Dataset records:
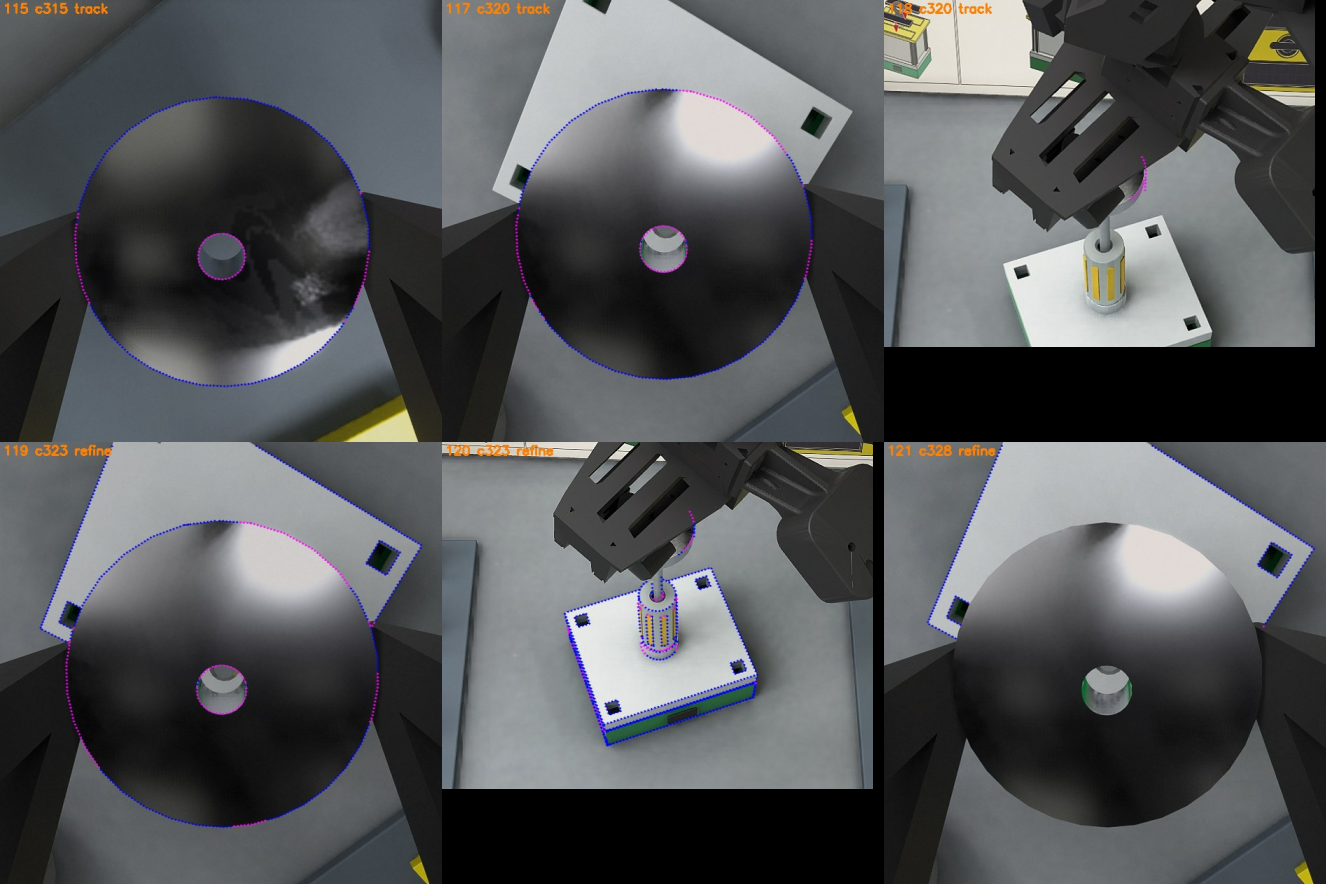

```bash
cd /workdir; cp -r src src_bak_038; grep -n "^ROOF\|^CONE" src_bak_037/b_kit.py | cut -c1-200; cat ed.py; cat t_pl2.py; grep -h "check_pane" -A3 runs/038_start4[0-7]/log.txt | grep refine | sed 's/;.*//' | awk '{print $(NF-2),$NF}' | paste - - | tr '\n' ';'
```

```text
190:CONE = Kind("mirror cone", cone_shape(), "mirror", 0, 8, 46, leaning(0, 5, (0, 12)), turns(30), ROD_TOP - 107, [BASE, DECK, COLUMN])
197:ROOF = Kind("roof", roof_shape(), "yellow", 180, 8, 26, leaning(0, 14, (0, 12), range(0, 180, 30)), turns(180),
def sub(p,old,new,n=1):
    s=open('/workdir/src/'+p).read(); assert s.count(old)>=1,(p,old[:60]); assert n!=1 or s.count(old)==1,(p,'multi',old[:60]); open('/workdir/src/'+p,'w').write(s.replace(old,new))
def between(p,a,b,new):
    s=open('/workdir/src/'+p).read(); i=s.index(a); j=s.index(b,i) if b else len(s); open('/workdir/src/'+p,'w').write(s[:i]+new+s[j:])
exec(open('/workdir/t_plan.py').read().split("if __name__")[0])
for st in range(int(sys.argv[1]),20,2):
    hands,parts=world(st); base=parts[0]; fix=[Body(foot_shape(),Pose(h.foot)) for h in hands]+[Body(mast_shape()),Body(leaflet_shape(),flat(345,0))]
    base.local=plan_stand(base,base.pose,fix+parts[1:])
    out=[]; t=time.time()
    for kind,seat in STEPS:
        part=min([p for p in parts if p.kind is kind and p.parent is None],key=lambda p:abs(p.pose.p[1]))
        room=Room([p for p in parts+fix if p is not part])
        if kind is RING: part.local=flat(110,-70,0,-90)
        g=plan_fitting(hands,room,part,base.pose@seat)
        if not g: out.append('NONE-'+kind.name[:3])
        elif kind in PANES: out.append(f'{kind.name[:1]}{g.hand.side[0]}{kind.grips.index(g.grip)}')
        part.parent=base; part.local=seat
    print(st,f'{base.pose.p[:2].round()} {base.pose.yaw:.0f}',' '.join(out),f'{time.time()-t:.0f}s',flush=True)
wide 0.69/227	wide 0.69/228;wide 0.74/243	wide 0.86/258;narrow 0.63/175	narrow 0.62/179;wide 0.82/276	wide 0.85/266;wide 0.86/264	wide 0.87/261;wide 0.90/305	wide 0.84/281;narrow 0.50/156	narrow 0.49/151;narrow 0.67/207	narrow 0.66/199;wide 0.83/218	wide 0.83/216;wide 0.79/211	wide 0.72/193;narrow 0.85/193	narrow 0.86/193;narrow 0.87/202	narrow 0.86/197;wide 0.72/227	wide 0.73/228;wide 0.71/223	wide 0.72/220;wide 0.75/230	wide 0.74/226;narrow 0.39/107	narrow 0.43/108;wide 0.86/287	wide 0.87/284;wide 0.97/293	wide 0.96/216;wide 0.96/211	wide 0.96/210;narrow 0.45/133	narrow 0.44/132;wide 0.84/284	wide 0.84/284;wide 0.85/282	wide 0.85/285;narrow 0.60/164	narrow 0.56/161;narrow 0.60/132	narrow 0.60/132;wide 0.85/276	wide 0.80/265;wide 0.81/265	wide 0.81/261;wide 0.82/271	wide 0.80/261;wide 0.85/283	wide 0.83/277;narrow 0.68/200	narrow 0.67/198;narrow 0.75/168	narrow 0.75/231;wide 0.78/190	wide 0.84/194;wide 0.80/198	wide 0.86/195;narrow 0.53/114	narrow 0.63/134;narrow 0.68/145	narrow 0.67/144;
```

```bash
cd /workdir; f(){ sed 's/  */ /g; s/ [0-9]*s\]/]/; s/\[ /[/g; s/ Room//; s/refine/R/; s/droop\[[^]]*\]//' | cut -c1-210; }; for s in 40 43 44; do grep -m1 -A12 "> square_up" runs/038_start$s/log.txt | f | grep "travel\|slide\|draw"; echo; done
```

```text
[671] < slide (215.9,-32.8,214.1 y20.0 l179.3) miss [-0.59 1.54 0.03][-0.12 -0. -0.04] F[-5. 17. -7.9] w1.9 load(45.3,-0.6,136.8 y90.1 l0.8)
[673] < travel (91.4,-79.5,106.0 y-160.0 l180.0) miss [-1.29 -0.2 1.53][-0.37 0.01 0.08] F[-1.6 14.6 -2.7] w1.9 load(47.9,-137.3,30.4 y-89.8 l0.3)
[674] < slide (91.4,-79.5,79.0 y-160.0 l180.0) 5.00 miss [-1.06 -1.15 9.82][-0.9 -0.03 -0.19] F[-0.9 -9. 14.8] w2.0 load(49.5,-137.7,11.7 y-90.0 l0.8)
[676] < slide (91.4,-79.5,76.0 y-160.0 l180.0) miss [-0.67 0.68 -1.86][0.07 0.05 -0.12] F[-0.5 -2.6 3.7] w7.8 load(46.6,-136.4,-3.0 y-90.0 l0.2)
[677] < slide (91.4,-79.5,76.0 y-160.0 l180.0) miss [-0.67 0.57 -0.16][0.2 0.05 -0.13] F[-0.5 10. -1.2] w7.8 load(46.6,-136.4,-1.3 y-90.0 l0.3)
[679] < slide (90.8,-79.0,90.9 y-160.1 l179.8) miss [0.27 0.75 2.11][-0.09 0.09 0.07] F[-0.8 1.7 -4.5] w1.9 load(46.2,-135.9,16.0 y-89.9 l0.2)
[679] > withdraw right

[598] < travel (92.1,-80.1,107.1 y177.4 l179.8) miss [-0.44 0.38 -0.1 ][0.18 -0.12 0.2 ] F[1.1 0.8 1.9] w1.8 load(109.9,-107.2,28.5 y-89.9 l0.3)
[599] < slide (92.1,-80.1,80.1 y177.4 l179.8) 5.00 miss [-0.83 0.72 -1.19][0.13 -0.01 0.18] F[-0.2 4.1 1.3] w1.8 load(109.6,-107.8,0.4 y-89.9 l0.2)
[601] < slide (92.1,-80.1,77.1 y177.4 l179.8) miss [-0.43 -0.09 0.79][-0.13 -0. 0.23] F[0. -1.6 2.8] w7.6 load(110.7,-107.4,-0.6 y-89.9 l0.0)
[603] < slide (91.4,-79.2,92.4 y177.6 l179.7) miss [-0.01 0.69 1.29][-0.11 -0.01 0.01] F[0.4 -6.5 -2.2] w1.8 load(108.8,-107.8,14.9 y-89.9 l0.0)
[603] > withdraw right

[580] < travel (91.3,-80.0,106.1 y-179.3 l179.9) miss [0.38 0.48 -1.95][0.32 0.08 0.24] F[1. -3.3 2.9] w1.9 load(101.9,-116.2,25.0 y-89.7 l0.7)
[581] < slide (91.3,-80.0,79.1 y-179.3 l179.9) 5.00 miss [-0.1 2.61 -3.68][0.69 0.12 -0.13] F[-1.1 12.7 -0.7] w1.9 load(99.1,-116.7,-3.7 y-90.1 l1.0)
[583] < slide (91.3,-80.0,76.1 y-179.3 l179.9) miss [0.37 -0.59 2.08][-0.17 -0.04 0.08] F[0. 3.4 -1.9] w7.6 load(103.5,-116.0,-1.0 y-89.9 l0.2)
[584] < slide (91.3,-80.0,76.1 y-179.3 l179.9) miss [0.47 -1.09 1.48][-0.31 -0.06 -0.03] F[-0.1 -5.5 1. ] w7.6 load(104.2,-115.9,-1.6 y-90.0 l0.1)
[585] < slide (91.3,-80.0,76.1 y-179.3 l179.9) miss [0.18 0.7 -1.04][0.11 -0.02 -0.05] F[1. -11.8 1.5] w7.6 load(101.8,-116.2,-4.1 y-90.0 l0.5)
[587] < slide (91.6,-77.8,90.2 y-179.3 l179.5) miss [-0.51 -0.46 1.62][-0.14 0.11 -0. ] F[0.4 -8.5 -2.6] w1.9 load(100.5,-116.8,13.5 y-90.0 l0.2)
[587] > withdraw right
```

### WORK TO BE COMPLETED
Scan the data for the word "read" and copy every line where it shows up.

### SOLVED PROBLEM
    s=open('/workdir/src/'+p).read(); assert s.count(old)>=1,(p,old[:60]); assert n!=1 or s.count(old)==1,(p,'multi',old[:60]); open('/workdir/src/'+p,'w').write(s.replace(old,new))
    s=open('/workdir/src/'+p).read(); i=s.index(a); j=s.index(b,i) if b else len(s); open('/workdir/src/'+p,'w').write(s[:i]+new+s[j:])
exec(open('/workdir/t_plan.py').read().split("if __name__")[0])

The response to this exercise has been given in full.